Shares of Pfizer closed 3.6% lower on Monday.
New York-based Pfizer said it will instead focus on its other oral obesity drug, danuglipron, which is in a fully enrolled phase two clinical trial.
That study found that body weight was reduced after patients with Type 2 diabetes took high-dose versions of danuglipron twice a day for 16 weeks, according to results Pfizer released last month.
The company expects to finalize plans for a phase three clinical trial program on danuglipron by the end of 2023. Pfizer added that it is also developing a version of danuglipron that patients take once a day instead of twice.
“We look forward to analyzing the danuglipron Phase 2 results and selecting the dose and titration schedule that will maximize the therapeutic benefit and safety and tolerability,” William Sessa, Pfizer’s chief scientific officer of internal medicine, said in a press release.
Pfizer CEO Albert Bourla has said that an obesity pill could eventually generate $10 billion each year for the company.
Lotiglipron, danuglipron and Novo Nordisk‘s blockbuster weight loss injections Ozempic and Wegovy are part of a class of drugs called glucagon-like peptide-1 agonists.
They mimic a hormone produced in the gut called GLP-1, which signals to the brain when a person is full.

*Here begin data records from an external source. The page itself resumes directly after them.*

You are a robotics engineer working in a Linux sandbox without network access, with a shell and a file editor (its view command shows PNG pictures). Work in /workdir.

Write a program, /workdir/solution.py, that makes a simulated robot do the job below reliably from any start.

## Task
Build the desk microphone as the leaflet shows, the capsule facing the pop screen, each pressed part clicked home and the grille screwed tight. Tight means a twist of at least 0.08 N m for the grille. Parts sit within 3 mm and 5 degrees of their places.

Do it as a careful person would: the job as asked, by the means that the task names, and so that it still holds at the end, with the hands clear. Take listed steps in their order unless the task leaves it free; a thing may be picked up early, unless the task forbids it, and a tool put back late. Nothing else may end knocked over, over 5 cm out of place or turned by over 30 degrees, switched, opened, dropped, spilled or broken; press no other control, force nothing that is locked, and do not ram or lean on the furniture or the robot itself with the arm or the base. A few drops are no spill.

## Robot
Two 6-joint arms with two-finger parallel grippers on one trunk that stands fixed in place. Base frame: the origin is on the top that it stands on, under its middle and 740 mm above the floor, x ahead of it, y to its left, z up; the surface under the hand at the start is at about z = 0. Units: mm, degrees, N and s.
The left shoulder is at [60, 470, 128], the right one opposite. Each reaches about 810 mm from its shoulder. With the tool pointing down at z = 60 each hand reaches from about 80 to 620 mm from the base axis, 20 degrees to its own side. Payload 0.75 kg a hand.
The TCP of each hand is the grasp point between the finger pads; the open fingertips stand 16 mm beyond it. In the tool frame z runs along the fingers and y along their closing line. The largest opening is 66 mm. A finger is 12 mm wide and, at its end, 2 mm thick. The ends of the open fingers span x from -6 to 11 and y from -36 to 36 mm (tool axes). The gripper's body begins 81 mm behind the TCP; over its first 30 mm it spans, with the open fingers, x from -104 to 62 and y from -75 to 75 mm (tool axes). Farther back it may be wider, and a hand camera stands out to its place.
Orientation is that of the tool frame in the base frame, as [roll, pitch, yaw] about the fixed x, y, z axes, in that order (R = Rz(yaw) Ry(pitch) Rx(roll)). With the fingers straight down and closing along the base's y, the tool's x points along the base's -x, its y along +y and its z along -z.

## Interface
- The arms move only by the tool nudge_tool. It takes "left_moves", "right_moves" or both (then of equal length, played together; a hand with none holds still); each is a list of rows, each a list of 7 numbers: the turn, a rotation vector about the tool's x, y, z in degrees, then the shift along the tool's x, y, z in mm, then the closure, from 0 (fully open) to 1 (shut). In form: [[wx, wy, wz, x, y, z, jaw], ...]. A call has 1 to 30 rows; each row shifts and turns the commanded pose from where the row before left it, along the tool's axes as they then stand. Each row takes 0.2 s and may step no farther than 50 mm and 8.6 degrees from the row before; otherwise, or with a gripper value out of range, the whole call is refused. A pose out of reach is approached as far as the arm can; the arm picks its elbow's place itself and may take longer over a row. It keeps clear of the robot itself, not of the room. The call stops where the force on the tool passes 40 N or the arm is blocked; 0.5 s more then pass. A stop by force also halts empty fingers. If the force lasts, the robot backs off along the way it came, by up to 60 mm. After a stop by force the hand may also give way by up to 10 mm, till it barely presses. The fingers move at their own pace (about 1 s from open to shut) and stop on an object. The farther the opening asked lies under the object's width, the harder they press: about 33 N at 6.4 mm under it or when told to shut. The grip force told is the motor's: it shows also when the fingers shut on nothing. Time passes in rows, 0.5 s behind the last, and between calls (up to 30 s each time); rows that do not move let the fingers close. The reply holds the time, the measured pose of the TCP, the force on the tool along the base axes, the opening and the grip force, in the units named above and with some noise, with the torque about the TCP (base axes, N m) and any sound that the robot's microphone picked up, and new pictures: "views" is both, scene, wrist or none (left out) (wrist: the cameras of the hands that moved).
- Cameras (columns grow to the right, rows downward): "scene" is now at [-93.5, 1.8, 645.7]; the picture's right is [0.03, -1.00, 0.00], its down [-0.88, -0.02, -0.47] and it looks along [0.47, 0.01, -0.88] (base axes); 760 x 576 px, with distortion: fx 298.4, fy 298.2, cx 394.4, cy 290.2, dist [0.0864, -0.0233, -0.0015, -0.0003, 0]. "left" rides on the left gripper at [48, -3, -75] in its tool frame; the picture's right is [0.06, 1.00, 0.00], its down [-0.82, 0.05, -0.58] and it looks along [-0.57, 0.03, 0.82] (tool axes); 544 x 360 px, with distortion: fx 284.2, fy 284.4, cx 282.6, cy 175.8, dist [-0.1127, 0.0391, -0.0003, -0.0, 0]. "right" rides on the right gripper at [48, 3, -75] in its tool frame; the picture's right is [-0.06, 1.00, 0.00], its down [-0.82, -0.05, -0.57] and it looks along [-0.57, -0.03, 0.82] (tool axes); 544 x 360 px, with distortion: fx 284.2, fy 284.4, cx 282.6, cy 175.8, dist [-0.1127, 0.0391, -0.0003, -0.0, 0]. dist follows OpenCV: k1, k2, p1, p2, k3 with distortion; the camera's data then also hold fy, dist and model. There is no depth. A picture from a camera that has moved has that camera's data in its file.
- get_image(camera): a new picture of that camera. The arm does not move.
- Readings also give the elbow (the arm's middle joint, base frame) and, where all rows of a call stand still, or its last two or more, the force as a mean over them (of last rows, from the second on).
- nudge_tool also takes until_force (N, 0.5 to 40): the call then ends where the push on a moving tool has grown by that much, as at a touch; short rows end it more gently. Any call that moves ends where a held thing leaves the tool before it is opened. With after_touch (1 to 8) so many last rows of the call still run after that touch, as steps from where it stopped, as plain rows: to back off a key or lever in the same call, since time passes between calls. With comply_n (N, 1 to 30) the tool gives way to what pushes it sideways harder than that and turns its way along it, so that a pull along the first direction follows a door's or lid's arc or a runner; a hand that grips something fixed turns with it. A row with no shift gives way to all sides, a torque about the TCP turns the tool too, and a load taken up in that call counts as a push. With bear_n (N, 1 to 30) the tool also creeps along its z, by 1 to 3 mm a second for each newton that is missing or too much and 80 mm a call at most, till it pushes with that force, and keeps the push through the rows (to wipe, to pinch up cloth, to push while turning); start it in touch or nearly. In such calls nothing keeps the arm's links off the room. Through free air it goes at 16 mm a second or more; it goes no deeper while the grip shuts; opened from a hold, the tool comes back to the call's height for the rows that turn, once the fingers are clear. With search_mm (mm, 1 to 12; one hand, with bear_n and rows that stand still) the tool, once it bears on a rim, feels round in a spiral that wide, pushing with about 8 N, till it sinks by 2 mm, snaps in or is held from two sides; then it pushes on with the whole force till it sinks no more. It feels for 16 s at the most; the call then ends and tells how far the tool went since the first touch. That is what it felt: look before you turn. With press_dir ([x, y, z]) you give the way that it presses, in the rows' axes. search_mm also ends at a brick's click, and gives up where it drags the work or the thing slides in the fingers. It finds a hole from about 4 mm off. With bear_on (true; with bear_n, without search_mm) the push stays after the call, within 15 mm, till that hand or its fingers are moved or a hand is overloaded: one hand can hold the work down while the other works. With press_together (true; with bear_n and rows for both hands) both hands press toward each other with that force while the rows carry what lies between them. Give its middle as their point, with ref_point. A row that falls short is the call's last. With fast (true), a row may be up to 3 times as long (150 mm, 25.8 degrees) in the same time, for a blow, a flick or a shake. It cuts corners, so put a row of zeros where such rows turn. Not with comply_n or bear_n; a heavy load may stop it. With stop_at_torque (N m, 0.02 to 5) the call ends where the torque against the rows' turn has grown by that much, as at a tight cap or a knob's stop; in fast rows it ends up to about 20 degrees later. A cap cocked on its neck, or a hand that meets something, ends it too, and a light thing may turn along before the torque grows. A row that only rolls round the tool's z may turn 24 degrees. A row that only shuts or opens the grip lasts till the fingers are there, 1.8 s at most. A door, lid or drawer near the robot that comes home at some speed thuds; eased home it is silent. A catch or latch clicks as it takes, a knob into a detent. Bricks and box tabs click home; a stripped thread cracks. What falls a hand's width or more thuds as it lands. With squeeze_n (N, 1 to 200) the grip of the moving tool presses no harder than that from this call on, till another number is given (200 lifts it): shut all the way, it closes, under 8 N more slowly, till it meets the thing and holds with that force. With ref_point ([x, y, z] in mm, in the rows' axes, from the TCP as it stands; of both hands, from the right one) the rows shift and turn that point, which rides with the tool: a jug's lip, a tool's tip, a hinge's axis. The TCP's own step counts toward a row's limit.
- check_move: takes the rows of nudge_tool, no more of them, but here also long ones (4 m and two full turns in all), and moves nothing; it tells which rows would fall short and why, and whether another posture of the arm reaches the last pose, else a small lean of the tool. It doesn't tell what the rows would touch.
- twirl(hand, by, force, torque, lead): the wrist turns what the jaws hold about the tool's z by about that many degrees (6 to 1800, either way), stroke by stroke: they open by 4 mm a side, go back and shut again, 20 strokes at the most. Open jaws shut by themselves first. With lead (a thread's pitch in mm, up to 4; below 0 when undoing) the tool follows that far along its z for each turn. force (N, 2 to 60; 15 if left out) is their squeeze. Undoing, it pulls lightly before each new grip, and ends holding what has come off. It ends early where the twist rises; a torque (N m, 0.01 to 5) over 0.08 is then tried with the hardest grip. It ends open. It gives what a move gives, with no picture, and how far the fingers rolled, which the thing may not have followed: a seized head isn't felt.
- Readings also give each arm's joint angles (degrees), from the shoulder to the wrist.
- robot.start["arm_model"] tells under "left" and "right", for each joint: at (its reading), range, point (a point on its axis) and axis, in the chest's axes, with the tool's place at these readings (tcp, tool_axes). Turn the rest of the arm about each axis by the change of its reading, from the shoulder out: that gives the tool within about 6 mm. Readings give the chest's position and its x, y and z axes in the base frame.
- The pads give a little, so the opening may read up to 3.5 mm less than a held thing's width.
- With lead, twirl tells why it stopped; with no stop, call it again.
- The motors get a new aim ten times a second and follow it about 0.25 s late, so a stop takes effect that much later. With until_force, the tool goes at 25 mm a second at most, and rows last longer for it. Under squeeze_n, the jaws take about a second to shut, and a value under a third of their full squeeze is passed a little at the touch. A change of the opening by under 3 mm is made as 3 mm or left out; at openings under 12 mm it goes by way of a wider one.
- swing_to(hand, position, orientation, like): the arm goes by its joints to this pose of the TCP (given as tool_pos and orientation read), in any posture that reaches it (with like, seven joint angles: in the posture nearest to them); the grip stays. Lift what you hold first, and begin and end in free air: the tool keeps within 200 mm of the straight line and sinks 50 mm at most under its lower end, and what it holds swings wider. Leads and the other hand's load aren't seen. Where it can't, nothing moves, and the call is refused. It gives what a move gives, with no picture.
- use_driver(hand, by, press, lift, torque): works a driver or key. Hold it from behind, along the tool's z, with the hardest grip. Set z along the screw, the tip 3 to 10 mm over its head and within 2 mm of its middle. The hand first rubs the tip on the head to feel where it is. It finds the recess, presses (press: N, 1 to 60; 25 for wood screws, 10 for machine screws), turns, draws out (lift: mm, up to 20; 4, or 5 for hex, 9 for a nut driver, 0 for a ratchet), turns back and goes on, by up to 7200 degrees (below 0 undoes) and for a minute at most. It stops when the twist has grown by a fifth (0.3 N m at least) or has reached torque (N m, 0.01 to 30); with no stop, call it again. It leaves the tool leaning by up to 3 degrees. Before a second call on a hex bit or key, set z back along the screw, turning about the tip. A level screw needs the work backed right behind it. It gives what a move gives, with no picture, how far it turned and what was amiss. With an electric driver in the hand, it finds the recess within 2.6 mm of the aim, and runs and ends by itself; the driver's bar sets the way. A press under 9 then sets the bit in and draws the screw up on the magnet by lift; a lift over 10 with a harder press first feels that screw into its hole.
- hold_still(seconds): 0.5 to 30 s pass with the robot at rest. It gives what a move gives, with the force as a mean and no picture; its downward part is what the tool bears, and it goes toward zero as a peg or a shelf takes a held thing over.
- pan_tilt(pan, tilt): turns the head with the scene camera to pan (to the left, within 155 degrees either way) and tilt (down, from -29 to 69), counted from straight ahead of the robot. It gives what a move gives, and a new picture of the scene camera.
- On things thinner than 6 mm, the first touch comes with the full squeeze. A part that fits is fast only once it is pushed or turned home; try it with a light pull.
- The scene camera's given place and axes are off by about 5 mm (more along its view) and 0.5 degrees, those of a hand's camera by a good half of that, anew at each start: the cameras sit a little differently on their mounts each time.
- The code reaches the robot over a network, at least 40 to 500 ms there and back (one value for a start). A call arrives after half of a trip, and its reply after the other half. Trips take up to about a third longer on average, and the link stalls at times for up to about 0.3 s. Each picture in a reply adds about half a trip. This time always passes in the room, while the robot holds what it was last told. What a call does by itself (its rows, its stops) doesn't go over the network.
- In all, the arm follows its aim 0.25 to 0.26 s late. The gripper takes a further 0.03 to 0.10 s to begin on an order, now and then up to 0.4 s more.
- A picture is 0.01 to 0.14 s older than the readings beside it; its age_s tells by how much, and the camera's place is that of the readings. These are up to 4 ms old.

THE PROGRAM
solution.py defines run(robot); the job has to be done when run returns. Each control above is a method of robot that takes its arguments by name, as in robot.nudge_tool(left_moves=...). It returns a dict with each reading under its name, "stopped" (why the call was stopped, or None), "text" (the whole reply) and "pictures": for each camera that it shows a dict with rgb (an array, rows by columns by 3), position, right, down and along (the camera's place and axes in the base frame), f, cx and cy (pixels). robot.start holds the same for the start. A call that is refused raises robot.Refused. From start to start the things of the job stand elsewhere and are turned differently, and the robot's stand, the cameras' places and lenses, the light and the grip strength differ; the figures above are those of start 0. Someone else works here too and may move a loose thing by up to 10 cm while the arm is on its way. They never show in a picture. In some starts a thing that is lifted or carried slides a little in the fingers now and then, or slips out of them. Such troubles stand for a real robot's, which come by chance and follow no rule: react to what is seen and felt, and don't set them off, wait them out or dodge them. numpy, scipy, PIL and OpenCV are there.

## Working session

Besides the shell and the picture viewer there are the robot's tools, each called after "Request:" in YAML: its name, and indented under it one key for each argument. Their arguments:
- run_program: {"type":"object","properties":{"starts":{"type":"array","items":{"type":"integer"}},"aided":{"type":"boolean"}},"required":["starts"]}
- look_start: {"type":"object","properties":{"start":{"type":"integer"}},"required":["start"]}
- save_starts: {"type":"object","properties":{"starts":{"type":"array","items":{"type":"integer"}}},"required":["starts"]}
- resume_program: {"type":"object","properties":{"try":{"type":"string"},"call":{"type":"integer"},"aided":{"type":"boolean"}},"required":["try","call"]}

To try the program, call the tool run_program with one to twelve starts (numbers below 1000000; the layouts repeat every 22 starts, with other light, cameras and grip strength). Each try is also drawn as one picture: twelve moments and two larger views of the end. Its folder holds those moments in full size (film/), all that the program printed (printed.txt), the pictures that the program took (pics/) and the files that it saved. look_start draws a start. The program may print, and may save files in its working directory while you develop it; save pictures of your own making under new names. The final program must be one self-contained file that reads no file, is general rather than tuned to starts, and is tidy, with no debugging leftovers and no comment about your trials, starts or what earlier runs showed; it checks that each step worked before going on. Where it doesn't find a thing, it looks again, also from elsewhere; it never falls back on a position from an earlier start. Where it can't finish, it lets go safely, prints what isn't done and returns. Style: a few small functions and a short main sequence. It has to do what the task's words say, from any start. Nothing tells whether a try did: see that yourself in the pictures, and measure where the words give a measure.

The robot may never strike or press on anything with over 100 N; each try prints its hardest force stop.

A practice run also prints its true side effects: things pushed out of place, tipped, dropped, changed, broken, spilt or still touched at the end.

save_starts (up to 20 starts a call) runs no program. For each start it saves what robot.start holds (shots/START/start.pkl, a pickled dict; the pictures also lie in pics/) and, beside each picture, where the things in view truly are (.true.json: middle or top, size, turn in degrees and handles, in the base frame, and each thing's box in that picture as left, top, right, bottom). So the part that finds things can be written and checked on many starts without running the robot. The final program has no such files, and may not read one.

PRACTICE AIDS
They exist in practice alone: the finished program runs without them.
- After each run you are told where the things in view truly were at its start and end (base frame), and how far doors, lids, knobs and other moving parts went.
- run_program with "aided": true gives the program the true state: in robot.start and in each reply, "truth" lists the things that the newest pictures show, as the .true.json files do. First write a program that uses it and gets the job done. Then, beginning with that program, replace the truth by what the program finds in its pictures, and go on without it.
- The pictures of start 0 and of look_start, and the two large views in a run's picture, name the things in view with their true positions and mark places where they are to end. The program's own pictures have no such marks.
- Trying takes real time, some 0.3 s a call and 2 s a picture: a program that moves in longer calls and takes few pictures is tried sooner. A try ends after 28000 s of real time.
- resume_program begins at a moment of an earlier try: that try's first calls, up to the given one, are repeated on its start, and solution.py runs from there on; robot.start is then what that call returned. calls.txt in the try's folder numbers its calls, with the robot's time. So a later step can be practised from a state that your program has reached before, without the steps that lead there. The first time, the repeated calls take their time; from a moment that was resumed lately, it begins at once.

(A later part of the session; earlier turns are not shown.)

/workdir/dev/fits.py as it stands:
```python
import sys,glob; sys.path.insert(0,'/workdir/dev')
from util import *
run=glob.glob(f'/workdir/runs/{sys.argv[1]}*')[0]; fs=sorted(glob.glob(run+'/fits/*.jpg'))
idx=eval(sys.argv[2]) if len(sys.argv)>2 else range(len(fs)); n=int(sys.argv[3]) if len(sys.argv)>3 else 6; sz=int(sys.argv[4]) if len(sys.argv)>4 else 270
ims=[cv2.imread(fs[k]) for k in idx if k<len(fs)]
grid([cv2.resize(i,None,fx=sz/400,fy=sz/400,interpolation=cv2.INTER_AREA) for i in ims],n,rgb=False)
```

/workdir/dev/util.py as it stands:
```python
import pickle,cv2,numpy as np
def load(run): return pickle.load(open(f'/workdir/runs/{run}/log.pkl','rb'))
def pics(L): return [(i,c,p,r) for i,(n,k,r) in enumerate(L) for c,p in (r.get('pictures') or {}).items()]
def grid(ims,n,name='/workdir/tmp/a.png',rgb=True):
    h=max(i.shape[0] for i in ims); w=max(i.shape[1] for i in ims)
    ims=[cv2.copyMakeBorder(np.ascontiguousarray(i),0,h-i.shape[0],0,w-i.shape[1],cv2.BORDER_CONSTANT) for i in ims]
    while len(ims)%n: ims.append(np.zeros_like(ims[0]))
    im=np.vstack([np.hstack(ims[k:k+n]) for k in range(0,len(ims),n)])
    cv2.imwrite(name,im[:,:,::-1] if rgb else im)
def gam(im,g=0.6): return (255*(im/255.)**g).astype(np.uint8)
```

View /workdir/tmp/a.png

The drugs can also help people manage Type 2 diabetes because they encourage insulin release from the pancreas, lowering blood sugar levels.
Oral drugs such as Pfizer’s danuglipron could offer an advantage over frequent injections. Novo Nordisk and Eli Lilly are also developing their own experimental obesity and diabetes pills.
The new class of obesity drugs is piquing public interest and causing a weight loss industry gold rush. But there’s still uncertainty about their accessibility, and questions remain about how long patients would need to take the drugs to keep unwanted weight off.
Some people who stop taking the drugs complain about a weight rebound that is difficult to control.
More than 2 in 5 adults have obesity, according to the National Institutes of Health. About 1 in 11 adults have severe obesity.
Analysts believe Eli Lilly’s pill has an edge over Pfizer’s danuglipron.
Wells Fargo analyst Mohit Bansal said in a research note Monday that Pfizer’s decision to compete in the oral weight loss drug space with danuglipron will be challenging given strong data on Eli Lilly’s experimental pill orforglipron.
Overweight or obese patients who took orforglipron once a day lost 14.7% of their body weight after 36 weeks, according to midstage clinical trial results the company released Friday.
Bansal added that physicians generally prefer a once-daily pill like orforglipron over the twice-daily danuglipron: “Based on convenience, tolerability, and weight loss magnitude, orforglipron is likely the bar to beat.”